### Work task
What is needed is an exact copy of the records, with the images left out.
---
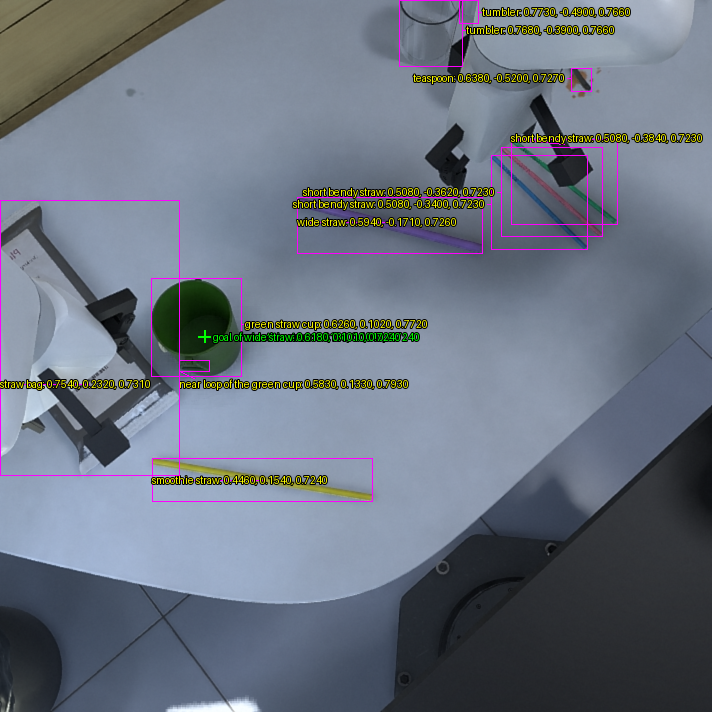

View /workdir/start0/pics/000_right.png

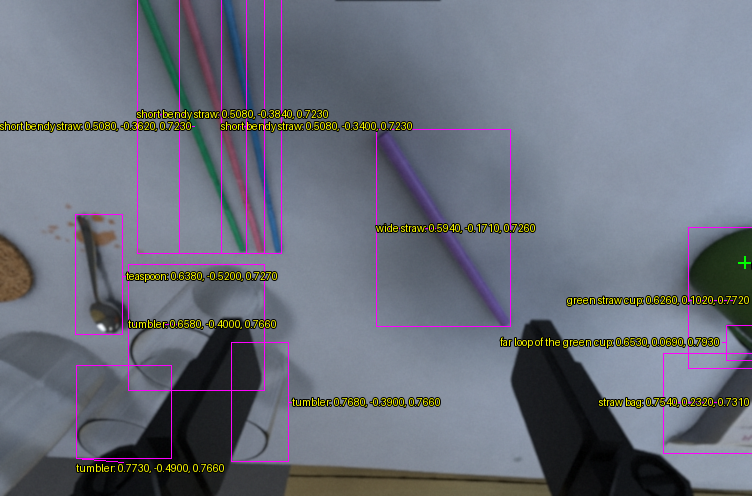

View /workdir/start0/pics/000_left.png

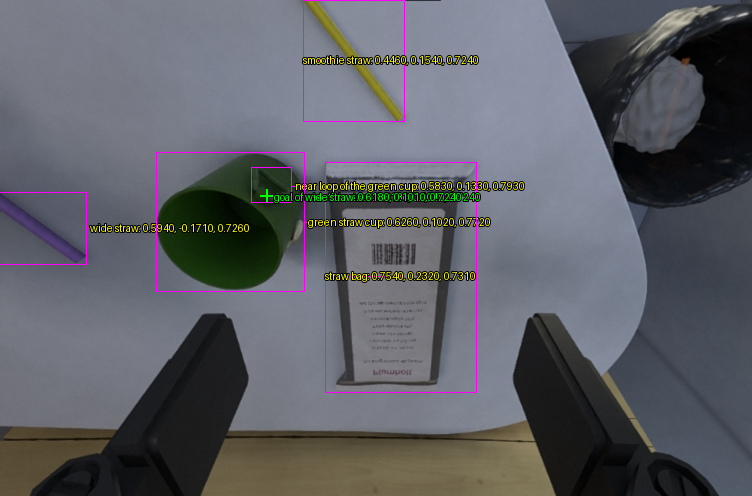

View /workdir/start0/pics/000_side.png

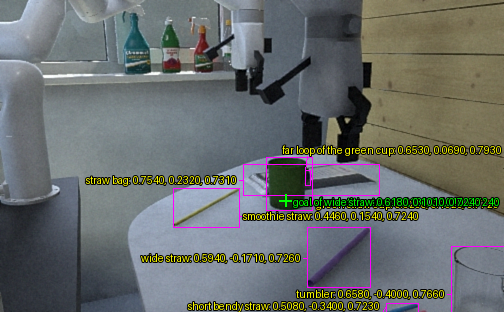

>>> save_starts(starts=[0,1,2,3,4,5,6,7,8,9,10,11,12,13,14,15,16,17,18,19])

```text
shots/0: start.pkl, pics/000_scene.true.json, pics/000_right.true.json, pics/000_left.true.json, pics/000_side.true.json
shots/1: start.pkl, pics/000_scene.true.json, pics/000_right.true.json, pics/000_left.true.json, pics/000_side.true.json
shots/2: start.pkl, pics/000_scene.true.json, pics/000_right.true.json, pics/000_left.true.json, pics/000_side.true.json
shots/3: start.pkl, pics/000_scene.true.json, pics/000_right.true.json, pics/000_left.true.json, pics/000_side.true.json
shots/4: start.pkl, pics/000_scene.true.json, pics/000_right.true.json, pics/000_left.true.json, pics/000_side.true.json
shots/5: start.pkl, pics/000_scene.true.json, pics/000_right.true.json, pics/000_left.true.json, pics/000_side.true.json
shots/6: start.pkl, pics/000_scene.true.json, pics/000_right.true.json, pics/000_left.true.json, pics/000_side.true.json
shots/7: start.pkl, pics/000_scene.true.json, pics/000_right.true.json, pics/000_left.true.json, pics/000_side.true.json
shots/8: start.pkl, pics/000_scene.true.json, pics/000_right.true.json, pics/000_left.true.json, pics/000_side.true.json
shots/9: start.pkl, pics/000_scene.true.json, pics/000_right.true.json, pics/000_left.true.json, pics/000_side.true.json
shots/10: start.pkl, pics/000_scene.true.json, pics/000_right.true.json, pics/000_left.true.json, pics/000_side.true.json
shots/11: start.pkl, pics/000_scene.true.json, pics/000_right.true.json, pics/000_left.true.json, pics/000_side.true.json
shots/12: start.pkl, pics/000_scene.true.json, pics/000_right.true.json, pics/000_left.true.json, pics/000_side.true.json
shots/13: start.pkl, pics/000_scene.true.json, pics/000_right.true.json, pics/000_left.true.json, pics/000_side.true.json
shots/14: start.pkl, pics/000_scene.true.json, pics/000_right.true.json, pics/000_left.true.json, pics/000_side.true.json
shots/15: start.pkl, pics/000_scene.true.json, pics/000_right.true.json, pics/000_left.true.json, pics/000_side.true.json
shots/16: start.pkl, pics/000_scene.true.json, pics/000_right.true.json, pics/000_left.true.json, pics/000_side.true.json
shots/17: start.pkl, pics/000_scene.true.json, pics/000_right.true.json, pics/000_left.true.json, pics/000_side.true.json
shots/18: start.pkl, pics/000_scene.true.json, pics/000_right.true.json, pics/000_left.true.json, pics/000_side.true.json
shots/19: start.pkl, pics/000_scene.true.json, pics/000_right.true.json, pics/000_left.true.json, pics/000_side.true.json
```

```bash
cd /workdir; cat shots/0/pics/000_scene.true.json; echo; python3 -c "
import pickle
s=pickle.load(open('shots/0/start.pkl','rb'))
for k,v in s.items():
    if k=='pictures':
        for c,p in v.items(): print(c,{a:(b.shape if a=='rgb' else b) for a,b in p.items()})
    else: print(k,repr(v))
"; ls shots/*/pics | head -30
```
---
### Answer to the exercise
View /workdir/start0/pics/000_right.png


View /workdir/start0/pics/000_left.png


View /workdir/start0/pics/000_side.png


>>> save_starts(starts=[0,1,2,3,4,5,6,7,8,9,10,11,12,13,14,15,16,17,18,19])

```text
shots/0: start.pkl, pics/000_scene.true.json, pics/000_right.true.json, pics/000_left.true.json, pics/000_side.true.json
shots/1: start.pkl, pics/000_scene.true.json, pics/000_right.true.json, pics/000_left.true.json, pics/000_side.true.json
shots/2: start.pkl, pics/000_scene.true.json, pics/000_right.true.json, pics/000_left.true.json, pics/000_side.true.json
shots/3: start.pkl, pics/000_scene.true.json, pics/000_right.true.json, pics/000_left.true.json, pics/000_side.true.json
shots/4: start.pkl, pics/000_scene.true.json, pics/000_right.true.json, pics/000_left.true.json, pics/000_side.true.json
shots/5: start.pkl, pics/000_scene.true.json, pics/000_right.true.json, pics/000_left.true.json, pics/000_side.true.json
shots/6: start.pkl, pics/000_scene.true.json, pics/000_right.true.json, pics/000_left.true.json, pics/000_side.true.json
shots/7: start.pkl, pics/000_scene.true.json, pics/000_right.true.json, pics/000_left.true.json, pics/000_side.true.json
shots/8: start.pkl, pics/000_scene.true.json, pics/000_right.true.json, pics/000_left.true.json, pics/000_side.true.json
shots/9: start.pkl, pics/000_scene.true.json, pics/000_right.true.json, pics/000_left.true.json, pics/000_side.true.json
shots/10: start.pkl, pics/000_scene.true.json, pics/000_right.true.json, pics/000_left.true.json, pics/000_side.true.json
shots/11: start.pkl, pics/000_scene.true.json, pics/000_right.true.json, pics/000_left.true.json, pics/000_side.true.json
shots/12: start.pkl, pics/000_scene.true.json, pics/000_right.true.json, pics/000_left.true.json, pics/000_side.true.json
shots/13: start.pkl, pics/000_scene.true.json, pics/000_right.true.json, pics/000_left.true.json, pics/000_side.true.json
shots/14: start.pkl, pics/000_scene.true.json, pics/000_right.true.json, pics/000_left.true.json, pics/000_side.true.json
shots/15: start.pkl, pics/000_scene.true.json, pics/000_right.true.json, pics/000_left.true.json, pics/000_side.true.json
shots/16: start.pkl, pics/000_scene.true.json, pics/000_right.true.json, pics/000_left.true.json, pics/000_side.true.json
shots/17: start.pkl, pics/000_scene.true.json, pics/000_right.true.json, pics/000_left.true.json, pics/000_side.true.json
shots/18: start.pkl, pics/000_scene.true.json, pics/000_right.true.json, pics/000_left.true.json, pics/000_side.true.json
shots/19: start.pkl, pics/000_scene.true.json, pics/000_right.true.json, pics/000_left.true.json, pics/000_side.true.json
```

```bash
cd /workdir; cat shots/0/pics/000_scene.true.json; echo; python3 -c "
import pickle
s=pickle.load(open('shots/0/start.pkl','rb'))
for k,v in s.items():
    if k=='pictures':
        for c,p in v.items(): print(c,{a:(b.shape if a=='rgb' else b) for a,b in p.items()})
    else: print(k,repr(v))
"; ls shots/*/pics | head -30
```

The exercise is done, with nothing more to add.